Undertaker didn't know about the Montreal Screwjob ahead of time. The circle of people who knew was limited to Vince, Shawn, Hunter, Earl, Patterson, probably Brisco as well, and a few of the production team.

 

Crush's release was more to do with a contractual issue, as well as his usual terrible attitude.

 

Hunter has been booked to lose the Raw title to Booker and RVD, but didn't, not because he refused as much as he argued against it, citing various reasons that were bullshit or turned out to be bullshit. With Booker, it was because at the time of WM XIX he was going to drop it to Goldberg at Bad Blood that June, and said that short-term title change would hurt the belt.
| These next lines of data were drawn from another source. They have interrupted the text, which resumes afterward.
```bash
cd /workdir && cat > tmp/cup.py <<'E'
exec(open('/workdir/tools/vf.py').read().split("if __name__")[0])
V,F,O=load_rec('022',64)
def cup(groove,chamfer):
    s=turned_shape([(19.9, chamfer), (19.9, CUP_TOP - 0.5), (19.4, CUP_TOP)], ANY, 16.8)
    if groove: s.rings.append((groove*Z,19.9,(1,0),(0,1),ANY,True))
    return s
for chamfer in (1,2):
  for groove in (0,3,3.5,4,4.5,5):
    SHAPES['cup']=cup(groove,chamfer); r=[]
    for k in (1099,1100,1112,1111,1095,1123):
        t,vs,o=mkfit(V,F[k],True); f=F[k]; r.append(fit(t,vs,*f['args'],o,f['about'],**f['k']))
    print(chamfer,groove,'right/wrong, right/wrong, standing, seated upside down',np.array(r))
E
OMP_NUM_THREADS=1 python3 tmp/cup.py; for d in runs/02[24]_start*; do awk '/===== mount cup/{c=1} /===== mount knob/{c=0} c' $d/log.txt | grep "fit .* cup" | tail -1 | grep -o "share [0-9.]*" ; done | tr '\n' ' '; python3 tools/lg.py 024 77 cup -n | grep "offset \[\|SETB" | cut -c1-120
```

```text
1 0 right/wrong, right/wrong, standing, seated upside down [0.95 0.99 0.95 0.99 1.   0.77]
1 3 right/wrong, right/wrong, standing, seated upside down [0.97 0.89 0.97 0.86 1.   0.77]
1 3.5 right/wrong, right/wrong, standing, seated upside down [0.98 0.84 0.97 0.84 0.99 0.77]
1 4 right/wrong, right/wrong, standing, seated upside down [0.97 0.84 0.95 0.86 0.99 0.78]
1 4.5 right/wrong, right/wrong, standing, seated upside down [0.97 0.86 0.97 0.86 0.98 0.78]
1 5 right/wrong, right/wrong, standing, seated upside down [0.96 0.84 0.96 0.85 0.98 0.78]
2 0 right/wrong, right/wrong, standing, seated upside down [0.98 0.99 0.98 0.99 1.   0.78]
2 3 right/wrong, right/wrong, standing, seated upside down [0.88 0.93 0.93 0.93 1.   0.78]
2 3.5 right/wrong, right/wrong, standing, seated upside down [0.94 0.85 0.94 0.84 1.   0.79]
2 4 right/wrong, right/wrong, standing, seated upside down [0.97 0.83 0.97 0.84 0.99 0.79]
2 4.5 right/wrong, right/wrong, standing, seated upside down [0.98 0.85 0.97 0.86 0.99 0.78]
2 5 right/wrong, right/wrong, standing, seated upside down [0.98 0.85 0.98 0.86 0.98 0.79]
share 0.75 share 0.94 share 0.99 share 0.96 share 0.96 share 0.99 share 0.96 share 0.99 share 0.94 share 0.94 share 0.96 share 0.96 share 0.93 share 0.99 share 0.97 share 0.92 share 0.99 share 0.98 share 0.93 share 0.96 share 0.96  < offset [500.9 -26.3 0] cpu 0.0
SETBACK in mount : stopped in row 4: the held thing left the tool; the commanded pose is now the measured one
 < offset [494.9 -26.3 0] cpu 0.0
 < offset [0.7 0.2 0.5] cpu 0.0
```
Of course, he then got the June title change delayed because he wanted to work a longer program with his best buddy Kevin Nash, that didn't get over a fucking lick, and had people walking out on it at house shows all over the place. With RVD, it was the old, "main event style" argument, which has no bearing at all on someone's ability to draw.

 

Austin refused to work with Gunn the night after a PPV, Fully Loaded in 1999 IIRC, because he was banged up and wanted to rest up, as well as being of the mindset that it was a match that shouldn't be done 'cold'. With Jarrett, it was mostly a personal issue, stemming over Austin's time in Memphis, as well as Jarrett's remarks about the 3:16 gimmick when Jarrett returned in October of 1997, and did that worked shoot interview on Raw that didn't get over a lick. Austin also didn't rate Jarrett as a worker, and in interviews about this a few years later, said Jarrett worked too light, saying something along the lines of, "This isn't the UFC, but damnit lemme know you're in there with me."